Question #1 Our first model that we thought was succeussful was after cleaning up all of the data we ran a forward variable selection of the variables. We then obtained a model of about 29 variables. We then observed the residual plots and observed potential high leverage points/ residuals, and our qq-plot was not linear. So, we plotted every single predictor with the response variable and saw whch one needed to be transformed (either log or square root), and took out high leverage points as well. This resulted in a model in the top 15, which we are pretty content with at the moment.

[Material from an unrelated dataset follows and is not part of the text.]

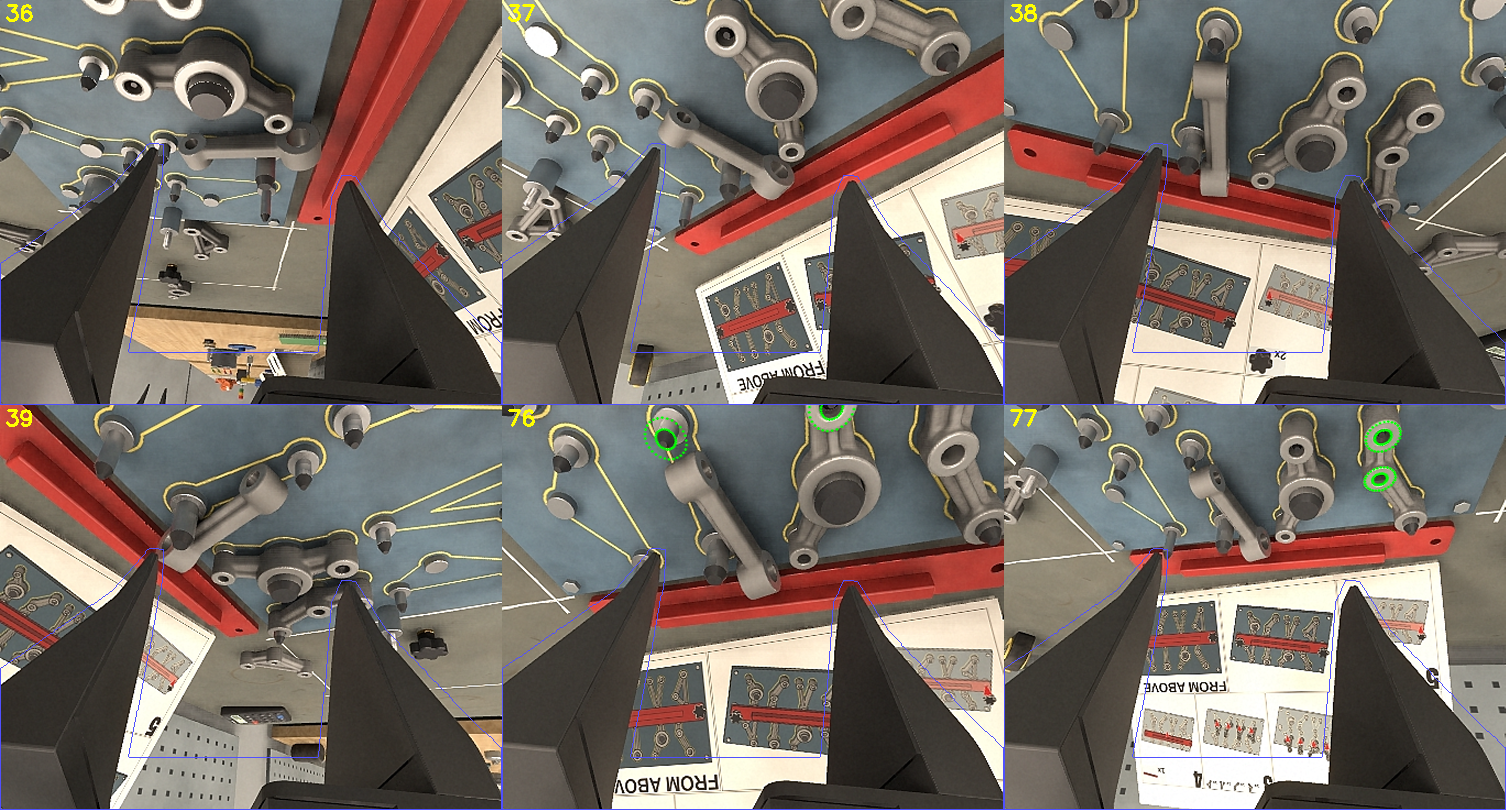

Our other model I ran random forest on our data as well as a pruned tree. Although the computation took awhile for the computer, I eventually obtained a model with around 20 variables. After observed the pruned tree I took a couple of variables out that did not have a significant change in my overall model. From there I ran regression and submitted the model but found that my testing error was pretty large. I attempted to do transformations on the data set by me and my group found that after doing all we could we still had a model that was hovering around the “B” range, and was not nearly as good as the model mentioned above. We scraped the pruned tree and went with a random forest but saw that a similiar predicament occured. Because our above model was already pretty solid, we scraped this idea entirly.

Question #2

We tried many other approaches that either just did not work, or created very large testing error. For our first model we just ran simple linear regression on all the quantative variables and submitted the model. Surprisngly , this model beat alot of the class!! We first tried to do a LASSO however for some reason our code would just not go; my theory is the number of predictors and sample size was to large but im not too sure. Additionaly I ran ridge regression but witht he number of predictors the testing error was large. Lastly, when trying to find the best subset for our regression, I attempted to run k-fold but with the smount of varaibles and obersvations, the double loop could just never finish without R aborting. This could have been human error on my part, but nonetheless the model we ultimatly obtained was very good.

Question #3

Some advice I would give to a future Stats 101C student in starting with this project is to most importantly first sort out exactly what you want your grou members to do. A non-unifed group can make the project alot harder than it should be; meeting up for even 30 minutes every other day can make sure your group is staying on top of what needs to be done. From a statistical standpoint, I would recommend first taking some time to really look at your training set data to see how many variables are not quantitative, and to eliminate variables that are obviously not important. Cleaning up the data should also be one of the first things your group does before running any best predictor function or transforming variables; without cleaning up the data running any sort of best predictor function will most likely result in errors. You must code qualitative variables, and run correlation matrix of the predictors onto the response variable to obtain a starting point. Lastly, I would tell the student to explore every possible regression technique that we learned in class, especially the ones later in the course. Although it might be time consuming and trouble sum to use every strategy, you will have a plethora of models to choose from and transform. The more models that you have, the better chance you come up with a very low testing error.